Tahiti: Day 2

After a breakfast of a danish and mango juice, I finally drove without getting lost or taking a wrong turn. After getting to the geophysics lab, I took a more accurate elevation angle measurement ever fifteen degrees azimuthally. I focused on site 1 because we agreed that it had the best potential from yesterday. After plotting up what we had, I sent my findings to Jonathan to decide what actual coverage we'd get. After lunch, I typed up my blog about yesterday. I then drove back to the hotel to rest and get some dinner before returning to better characterize the darkness and evaluate the feasibility of using the location for the imager.

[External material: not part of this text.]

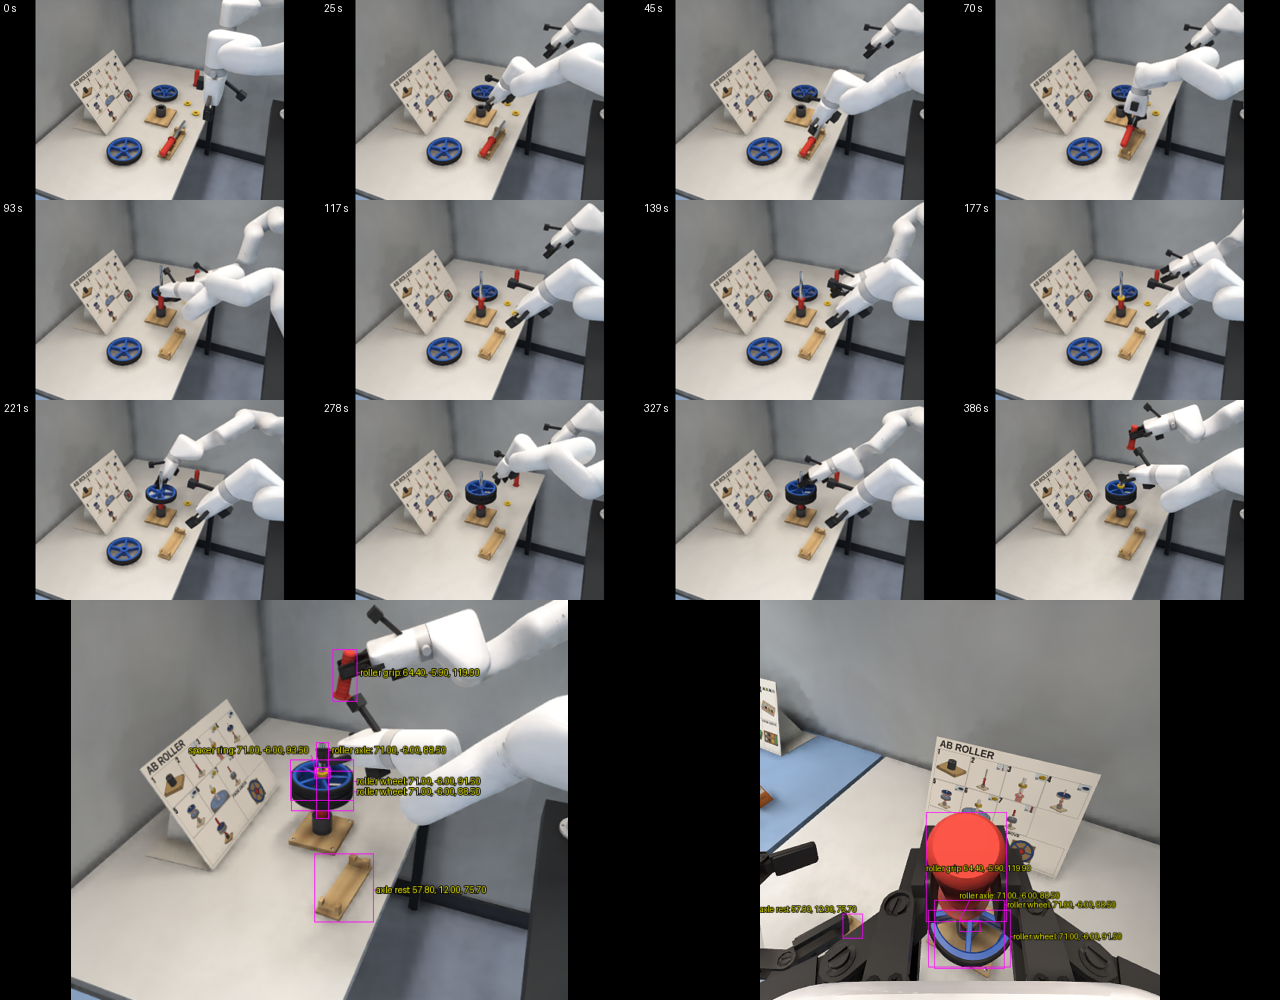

I went to get food after 6 and couldn't find anything new to eat except McDonalds. But it was not a disappointing visit; you know what they call a Quarter Pounder with Cheese in Tahiti? Royale with cheese. And it was delicious.

I drove back to the site where Dominique was waiting to let me into the lab. After my eyes acclimated to the darkness and the motion-sensor lighting turned off, I started recording my findings. The site was not as dark as it was yesterday as low foggy clouds had rolled in and enhanced the glow from the city below. Although disconcerting, I discussed this with Dominique who pointed out that when the clouds leave, it is extremely dark and the Milky Way is pronounced in the sky. This seemed reasonable considering yesterday had much higher clouds and it was extraordinarily dark. My concern shifted to other direct light sources. I first noted the air-filter system which glows red and illuminates the ground below. However, the antenna are between site 1 and this device, and it is below the field of view of the lens. Secondly there were some stray point sources from Moorea island and a window in a nearby house. These are stationary and not terribly bright so some tape could block out light from those directions. Thirdly, I needed to consider the airport. I saw two airplanes land at the airport during the night. Each had and extremely low elevation angle (less than 10 degrees) and passed mostly through trees as they headed from east to west to land. There is only one runway so I don't think that airplanes will be a problem for our system. The forth and final problem were cars. At 8PM, I counted 12 cars an hour. There were considerably fewer in the following hours. Above this site on a hill is a development which is about 50% completed now. The problem with the cars is that they change what they illuminate when they drive up/down the hill. Downhill cars have a much longer affect than the uphill cars. Still each illuminates various trees, fences, and roofs. Although the cars would be a problem, I was fairly certain that the site would be adequately dark for imaging. Pleased with my findings I headed to back to the hotel and to bed.